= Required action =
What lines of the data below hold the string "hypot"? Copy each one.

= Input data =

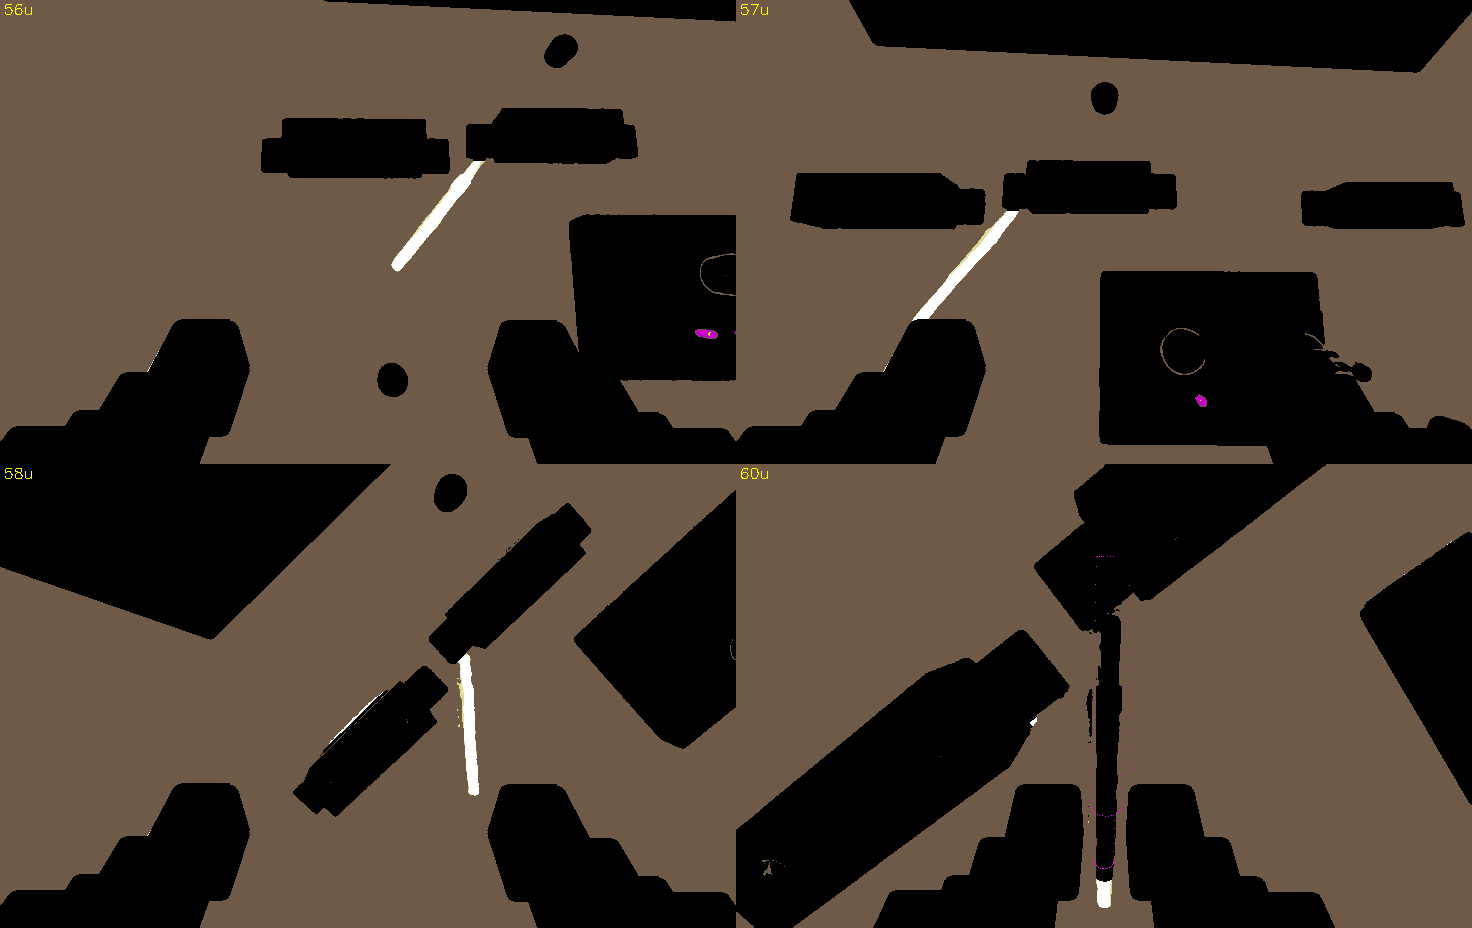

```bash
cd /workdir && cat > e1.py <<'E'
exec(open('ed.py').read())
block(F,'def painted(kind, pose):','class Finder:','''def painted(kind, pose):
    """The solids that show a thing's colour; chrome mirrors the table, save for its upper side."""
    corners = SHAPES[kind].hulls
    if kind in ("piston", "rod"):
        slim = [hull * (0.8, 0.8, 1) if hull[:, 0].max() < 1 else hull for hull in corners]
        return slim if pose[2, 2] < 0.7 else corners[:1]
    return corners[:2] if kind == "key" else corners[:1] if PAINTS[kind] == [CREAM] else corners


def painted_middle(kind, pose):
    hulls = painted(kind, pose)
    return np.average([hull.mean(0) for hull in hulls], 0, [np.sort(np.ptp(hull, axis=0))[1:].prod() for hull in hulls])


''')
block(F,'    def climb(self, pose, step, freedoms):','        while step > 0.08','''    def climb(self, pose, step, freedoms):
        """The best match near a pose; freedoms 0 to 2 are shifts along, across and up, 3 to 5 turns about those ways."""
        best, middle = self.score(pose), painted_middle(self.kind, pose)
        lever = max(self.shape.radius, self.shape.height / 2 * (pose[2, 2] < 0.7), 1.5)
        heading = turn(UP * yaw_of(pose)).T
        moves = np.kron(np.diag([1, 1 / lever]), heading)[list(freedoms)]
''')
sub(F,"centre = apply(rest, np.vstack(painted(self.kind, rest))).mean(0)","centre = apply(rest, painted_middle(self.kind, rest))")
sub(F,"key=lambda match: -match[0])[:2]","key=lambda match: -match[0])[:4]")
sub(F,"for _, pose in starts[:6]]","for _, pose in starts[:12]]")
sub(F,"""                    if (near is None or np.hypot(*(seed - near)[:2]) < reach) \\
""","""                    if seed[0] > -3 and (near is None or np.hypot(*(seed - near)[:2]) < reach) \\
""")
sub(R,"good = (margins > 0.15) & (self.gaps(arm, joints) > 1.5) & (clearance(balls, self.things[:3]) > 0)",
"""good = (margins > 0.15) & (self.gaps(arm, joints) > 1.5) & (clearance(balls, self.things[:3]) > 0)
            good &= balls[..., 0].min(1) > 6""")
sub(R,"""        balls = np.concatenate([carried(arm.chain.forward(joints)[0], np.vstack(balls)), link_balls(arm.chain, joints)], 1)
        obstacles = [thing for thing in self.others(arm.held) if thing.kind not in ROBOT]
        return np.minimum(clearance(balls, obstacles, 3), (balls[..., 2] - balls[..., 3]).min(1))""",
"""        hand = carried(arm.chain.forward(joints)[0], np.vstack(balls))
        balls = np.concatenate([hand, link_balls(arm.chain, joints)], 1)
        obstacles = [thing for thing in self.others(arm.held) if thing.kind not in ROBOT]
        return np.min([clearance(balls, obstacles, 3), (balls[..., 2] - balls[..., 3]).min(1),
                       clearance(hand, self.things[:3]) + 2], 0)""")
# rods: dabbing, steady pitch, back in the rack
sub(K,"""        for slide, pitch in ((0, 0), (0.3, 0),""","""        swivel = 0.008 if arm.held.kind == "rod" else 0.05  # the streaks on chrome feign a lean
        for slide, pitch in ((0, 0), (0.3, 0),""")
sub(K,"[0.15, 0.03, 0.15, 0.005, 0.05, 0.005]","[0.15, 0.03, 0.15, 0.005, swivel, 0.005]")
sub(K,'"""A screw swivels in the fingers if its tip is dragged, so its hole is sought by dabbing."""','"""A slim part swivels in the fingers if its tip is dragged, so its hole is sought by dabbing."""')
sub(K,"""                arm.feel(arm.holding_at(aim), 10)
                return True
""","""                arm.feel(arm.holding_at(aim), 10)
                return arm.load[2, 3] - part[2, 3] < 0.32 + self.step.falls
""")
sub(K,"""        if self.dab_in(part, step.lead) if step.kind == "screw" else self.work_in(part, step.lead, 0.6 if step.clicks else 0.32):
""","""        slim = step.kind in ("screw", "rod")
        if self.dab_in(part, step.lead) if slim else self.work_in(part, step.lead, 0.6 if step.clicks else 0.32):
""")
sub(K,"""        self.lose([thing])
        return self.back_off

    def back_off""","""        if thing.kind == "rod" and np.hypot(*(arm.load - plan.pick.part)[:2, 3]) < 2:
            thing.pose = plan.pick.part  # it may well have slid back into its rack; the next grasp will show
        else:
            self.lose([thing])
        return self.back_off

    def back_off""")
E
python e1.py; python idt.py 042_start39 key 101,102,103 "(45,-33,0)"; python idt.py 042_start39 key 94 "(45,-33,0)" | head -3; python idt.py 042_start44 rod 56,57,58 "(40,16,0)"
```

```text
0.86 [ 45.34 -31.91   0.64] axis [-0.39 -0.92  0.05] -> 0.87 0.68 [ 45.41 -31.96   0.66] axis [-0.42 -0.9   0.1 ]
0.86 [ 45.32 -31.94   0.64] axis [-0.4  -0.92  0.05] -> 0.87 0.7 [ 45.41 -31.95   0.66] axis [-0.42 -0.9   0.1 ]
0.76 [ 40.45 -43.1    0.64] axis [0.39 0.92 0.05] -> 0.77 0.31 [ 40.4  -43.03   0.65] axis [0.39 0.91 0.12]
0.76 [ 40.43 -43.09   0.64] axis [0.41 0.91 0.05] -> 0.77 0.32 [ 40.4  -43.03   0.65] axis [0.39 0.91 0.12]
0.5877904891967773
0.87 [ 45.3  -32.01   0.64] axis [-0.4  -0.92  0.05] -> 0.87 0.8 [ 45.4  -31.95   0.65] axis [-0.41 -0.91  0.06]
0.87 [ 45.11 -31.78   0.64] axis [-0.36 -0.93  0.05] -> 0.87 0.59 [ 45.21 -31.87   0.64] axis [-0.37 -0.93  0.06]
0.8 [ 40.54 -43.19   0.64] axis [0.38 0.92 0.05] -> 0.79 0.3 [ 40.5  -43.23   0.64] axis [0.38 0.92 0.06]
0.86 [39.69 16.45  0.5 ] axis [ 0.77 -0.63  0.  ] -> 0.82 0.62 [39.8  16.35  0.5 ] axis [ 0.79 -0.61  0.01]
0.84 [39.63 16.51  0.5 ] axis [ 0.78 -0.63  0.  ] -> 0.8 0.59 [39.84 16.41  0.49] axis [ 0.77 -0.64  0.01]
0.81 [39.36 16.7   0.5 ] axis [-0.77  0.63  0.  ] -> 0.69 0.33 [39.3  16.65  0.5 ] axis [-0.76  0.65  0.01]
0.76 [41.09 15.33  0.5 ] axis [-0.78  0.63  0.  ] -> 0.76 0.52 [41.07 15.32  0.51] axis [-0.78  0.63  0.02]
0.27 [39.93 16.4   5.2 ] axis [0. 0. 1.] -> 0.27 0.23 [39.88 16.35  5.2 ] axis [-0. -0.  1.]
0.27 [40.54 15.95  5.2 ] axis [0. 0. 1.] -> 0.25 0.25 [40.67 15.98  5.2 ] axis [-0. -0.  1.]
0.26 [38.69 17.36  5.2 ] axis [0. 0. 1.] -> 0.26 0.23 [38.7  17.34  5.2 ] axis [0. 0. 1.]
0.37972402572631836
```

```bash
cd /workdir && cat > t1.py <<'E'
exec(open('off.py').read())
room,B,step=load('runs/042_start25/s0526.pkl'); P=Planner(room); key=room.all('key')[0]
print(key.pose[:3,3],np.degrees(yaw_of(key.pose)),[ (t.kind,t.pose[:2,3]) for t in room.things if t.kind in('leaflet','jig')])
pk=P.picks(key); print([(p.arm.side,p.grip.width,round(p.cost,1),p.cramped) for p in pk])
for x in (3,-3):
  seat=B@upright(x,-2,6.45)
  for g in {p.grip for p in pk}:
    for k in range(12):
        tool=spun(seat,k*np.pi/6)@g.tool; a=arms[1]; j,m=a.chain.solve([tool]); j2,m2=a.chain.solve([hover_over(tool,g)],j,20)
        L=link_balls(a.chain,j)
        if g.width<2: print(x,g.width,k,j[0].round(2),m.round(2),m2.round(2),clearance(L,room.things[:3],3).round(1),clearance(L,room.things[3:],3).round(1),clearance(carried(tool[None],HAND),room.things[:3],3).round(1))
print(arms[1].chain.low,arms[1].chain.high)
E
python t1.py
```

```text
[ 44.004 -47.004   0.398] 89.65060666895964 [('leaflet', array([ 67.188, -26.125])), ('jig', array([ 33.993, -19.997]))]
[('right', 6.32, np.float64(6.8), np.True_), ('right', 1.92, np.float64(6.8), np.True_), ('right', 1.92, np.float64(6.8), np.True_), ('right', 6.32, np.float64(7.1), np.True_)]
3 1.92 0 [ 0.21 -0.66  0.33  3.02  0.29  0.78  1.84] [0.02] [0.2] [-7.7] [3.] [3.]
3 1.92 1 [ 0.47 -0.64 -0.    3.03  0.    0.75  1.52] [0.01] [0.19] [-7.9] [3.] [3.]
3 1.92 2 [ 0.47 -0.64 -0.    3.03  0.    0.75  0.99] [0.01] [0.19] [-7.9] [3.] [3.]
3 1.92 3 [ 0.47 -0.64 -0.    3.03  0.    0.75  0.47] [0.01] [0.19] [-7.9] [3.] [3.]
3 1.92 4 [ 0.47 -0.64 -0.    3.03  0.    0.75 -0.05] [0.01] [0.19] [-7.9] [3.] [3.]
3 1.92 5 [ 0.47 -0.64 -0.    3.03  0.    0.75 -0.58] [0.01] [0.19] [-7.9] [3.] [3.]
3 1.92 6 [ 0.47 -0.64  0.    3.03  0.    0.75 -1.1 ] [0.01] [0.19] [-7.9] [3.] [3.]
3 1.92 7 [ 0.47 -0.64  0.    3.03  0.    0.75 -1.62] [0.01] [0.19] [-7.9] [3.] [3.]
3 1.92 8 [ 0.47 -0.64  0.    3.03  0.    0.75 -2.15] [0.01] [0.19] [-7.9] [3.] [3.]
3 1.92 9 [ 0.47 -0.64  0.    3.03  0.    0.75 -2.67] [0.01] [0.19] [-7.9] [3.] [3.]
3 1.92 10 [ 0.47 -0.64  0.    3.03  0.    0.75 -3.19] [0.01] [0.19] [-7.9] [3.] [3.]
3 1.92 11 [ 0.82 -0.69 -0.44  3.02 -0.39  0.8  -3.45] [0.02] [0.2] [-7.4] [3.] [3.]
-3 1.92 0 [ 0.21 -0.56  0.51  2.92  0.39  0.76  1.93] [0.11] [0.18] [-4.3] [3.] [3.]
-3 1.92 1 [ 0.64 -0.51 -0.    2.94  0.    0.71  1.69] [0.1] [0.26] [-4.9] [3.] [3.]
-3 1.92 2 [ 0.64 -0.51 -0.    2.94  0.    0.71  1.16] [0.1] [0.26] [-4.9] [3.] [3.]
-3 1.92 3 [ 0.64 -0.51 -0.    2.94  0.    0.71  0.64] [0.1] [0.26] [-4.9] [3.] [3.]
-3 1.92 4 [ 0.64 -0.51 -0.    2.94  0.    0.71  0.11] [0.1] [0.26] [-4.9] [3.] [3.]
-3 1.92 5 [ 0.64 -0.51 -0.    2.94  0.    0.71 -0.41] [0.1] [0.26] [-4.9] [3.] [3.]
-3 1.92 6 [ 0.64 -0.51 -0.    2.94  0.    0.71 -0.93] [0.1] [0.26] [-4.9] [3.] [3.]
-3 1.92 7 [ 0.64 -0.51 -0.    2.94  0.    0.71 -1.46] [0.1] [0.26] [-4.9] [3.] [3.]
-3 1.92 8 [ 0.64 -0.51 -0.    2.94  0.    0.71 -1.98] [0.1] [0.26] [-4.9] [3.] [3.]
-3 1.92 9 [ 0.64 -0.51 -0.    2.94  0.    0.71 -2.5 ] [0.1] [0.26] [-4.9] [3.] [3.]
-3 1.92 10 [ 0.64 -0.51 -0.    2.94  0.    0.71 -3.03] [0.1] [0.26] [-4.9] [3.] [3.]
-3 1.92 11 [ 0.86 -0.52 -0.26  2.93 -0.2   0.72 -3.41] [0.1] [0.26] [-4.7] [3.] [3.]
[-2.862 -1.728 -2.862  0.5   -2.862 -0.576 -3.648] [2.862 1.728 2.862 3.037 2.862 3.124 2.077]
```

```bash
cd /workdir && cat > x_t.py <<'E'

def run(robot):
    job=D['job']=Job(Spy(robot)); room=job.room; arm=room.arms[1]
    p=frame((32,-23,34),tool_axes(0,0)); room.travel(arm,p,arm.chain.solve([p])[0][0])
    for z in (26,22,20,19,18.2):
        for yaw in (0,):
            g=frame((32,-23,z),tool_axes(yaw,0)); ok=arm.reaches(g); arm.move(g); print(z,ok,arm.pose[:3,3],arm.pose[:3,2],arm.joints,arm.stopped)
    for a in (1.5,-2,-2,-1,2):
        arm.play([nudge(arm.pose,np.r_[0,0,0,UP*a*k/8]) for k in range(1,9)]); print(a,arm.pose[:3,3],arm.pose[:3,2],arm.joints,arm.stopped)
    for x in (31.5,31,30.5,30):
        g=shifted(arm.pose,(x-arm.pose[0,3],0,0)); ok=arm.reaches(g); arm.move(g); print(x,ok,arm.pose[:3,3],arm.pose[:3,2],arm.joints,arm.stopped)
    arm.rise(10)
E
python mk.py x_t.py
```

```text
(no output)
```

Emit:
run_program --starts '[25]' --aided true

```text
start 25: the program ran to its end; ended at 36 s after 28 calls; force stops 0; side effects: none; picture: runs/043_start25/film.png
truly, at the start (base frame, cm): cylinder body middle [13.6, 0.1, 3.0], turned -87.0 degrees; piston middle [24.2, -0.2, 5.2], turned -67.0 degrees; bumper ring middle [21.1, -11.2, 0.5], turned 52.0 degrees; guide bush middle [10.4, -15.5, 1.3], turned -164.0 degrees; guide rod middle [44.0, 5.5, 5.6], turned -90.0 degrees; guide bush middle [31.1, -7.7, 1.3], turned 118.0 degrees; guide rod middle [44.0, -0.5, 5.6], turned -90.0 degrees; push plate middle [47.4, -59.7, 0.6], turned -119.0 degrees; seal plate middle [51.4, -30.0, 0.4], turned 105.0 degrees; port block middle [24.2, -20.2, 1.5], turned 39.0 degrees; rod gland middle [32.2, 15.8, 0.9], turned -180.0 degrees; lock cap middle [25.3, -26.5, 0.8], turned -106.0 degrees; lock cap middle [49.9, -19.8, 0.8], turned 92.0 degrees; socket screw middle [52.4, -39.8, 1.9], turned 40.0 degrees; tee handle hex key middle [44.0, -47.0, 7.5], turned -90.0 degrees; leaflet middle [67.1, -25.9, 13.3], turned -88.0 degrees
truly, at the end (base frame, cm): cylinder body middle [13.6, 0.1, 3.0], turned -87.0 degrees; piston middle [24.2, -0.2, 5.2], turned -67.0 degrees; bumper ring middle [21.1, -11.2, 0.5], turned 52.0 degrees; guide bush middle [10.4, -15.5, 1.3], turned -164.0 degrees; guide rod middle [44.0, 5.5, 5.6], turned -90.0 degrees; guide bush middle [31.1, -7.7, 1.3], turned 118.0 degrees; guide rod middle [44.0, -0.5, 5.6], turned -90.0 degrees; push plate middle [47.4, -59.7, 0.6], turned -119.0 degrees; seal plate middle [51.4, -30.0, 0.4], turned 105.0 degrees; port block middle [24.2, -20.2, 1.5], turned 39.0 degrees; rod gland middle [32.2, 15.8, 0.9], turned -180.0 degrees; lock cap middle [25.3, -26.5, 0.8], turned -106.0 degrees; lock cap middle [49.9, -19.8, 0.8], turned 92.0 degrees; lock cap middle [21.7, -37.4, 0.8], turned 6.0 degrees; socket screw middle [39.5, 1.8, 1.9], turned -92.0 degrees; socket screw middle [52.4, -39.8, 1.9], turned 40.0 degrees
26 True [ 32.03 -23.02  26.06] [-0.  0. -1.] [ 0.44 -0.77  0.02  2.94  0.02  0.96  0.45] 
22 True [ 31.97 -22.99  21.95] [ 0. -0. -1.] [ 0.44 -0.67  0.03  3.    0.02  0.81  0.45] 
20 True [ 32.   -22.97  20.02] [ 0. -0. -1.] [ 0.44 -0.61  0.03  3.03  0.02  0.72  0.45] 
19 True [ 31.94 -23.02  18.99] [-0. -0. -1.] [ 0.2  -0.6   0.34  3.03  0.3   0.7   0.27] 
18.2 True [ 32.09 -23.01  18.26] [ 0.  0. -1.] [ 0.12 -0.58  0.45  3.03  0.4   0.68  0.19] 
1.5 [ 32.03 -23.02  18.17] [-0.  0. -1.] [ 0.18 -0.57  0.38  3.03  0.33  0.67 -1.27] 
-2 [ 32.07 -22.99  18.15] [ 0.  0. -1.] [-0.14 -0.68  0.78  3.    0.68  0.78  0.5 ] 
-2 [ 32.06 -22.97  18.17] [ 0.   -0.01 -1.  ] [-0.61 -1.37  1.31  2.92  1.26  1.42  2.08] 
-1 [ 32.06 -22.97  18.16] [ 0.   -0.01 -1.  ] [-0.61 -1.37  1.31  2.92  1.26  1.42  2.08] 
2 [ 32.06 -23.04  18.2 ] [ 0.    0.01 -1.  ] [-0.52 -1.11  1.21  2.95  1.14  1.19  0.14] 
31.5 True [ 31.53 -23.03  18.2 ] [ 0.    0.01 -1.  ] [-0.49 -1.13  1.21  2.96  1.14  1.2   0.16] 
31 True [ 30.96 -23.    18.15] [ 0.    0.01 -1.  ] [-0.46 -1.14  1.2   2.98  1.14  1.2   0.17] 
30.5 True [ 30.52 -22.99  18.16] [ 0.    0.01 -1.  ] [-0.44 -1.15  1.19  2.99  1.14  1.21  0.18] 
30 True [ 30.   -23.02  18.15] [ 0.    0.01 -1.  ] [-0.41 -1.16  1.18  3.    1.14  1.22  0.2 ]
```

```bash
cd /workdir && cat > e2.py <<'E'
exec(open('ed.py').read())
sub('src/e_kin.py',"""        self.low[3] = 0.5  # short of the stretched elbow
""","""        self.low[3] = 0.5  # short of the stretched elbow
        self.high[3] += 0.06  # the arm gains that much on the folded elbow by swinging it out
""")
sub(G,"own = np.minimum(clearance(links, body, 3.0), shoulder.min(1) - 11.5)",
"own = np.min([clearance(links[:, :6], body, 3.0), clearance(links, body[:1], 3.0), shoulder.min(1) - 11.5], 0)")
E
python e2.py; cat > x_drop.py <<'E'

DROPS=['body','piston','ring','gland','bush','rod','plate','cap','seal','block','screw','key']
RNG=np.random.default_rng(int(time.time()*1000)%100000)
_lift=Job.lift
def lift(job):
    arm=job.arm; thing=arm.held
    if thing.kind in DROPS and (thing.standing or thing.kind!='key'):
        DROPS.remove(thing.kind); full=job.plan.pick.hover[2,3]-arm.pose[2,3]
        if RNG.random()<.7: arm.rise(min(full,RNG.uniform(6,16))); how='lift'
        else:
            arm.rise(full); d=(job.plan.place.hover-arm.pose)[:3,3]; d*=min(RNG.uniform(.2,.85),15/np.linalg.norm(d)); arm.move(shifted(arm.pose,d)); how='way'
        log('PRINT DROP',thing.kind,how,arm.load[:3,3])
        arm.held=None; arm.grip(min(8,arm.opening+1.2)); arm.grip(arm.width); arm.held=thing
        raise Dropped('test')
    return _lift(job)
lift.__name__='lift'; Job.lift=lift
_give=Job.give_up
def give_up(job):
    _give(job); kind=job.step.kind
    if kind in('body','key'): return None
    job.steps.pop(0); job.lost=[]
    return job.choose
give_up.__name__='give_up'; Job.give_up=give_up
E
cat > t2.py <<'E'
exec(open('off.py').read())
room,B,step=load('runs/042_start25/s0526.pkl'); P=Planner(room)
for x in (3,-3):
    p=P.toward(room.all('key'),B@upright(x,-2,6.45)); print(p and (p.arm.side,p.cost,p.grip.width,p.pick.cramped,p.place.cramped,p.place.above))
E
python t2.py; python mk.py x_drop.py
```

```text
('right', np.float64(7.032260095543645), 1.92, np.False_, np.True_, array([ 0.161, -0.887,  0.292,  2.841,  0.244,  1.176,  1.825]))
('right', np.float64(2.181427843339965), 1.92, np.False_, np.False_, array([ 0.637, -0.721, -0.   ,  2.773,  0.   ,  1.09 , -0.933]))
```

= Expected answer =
sub(F,"""                    if (near is None or np.hypot(*(seed - near)[:2]) < reach) \\
""","""                    if seed[0] > -3 and (near is None or np.hypot(*(seed - near)[:2]) < reach) \\
    def back_off""","""        if thing.kind == "rod" and np.hypot(*(arm.load - plan.pick.part)[:2, 3]) < 2:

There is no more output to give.